The wonderfully straight-faced Morris brings you the news from the studio as the UK begins the fight against ‘Paedogeddon’ by gathering the children of the UK together into all the major stadiums of the country where they can be safe (though Morris himself is keeping his kids comfortably in a filing cabinet in the studio). Other news covers a paedophile just released from prison, who immediately falls into the hands of the waiting vigilantes and is burned inside a 25 foot phallus.
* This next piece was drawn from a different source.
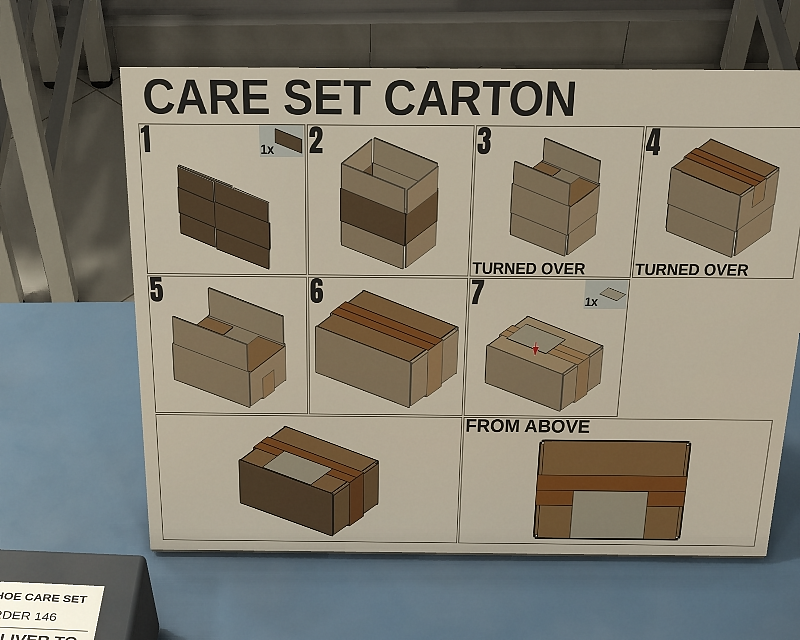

In between the news and current events, the familiar Brass Eye public figures present interesting and relevant science and analysis, with Dr Fox’s statement that paedophiles have more genes in common with a crab than with ‘you or me’ and the bizarre interview on art with Michael Hames, former head of the Obscene Publications Branch, being among the most interesting.
It fair makes you quail!!
If all this unhappy British history that surrounds Brass Eye is depressing (as it should be), then one can take some comfort from the legacy of this program. It’s original broadcast generated 2000 complaints, but also approximately 3000 calls of support and over 9000 ‘notices of consideration’. Some people who hadn’t seen it condemned it roundly and demanded that the rules be changed. And of course, those baying tabloids roasted both it and Chris Morris over a slow fire. But at the same time, the show also developed a certain legendary status and was even broadcast again several times. It even won a Broadcast magazine award in 2002. All of which proves that the world is not entirely without sense and not entirely enslaved in the tabloid mentality, however it seems when you read the news. But in a world where tabloids have the power that they have and where too many people seem incapable of thinking beyond their flimsy sensation-dripping covers, you need things like this, so long live Chris Morris and the few other real bad boys who work in that most enslaved of media, the TV.